En conclusion, le Tribunal fédéral se présente comme le dernier bastion face à une majorité conservatrice, agissant comme un pouvoir contre-majoritaire, à l'instar du rôle joué par les forces de résistance pendant la Seconde Guerre mondiale - lorsque les constitutions commençaient à matérialiser l'espoir qu'un système juridique diplômant garantissait à chacun une vie digne, paisible et libre. En revanche, le parlement semble vulnérable aux majorités antilibérales, le recours à des expédients tels que l’exigence d’urgence renforçant l’affaiblissement du modèle libéral, dans lequel le parlement devrait être le lieu des processus de recherche de consensus.

Ce problème est aggravé par le fait que de nombreux parlementaires se concentrent davantage sur l'alimentation de leurs propres réseaux sociaux, dans le but d'accroître leur influence virtuelle, que sur légiférer dans l'intérêt du public. Ainsi, les initiatives parlementaires reflètent des projets de pouvoir plus individualisés et déconnectés de l’idée de bien commun, compromettant l’intégrité du processus démocratique.

Les réactions de différentes personnalités publiques et de la société, lors de manifestations organisées dans différentes villes du Brésil, pourraient être le début d'un processus important, déjà inauguré avec le rejet massif du PEC 3/2022, rapporté par le sénateur Flávio Bolsonaro, qui visait à privatiser le des plages. La société semble y avoir commencé à tracer les limites de ce qui serait acceptable par rapport à l’avancée du conservatisme.

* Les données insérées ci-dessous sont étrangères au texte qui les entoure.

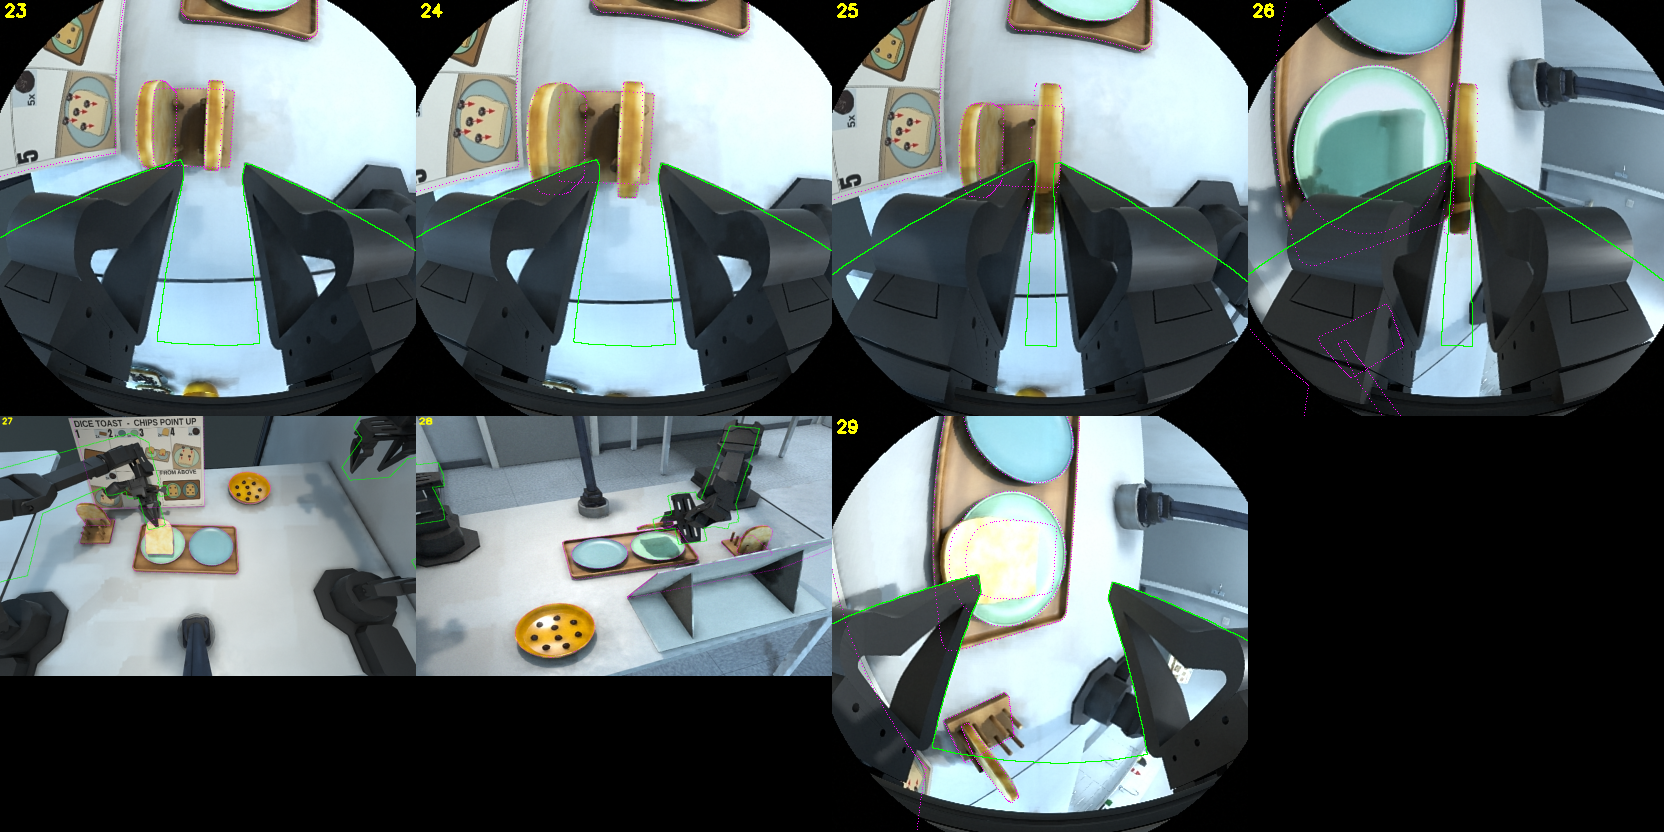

Outre les camps progressistes, lors de ces événements, il y a eu une réaction de la part des membres du camp conservateur lui-même, malgré le silence et même la position défensive de leurs dirigeants. Le champ progressiste doit investir dans cette inadéquation entre les manifestations de dirigeants qui parlent au nom des évangéliques, mais qui la plupart du temps n'expriment pas les intérêts réels des personnes qui sont évangéliques, mais aussi noires, sont mères et définissent leur préférences politiques.

*Giulia Gouveia est doctorant en Sciences Sociales à l'UFRRJ.

*Mayra Goulart est professeur au Département de Sciences Politiques de l'UFRJ.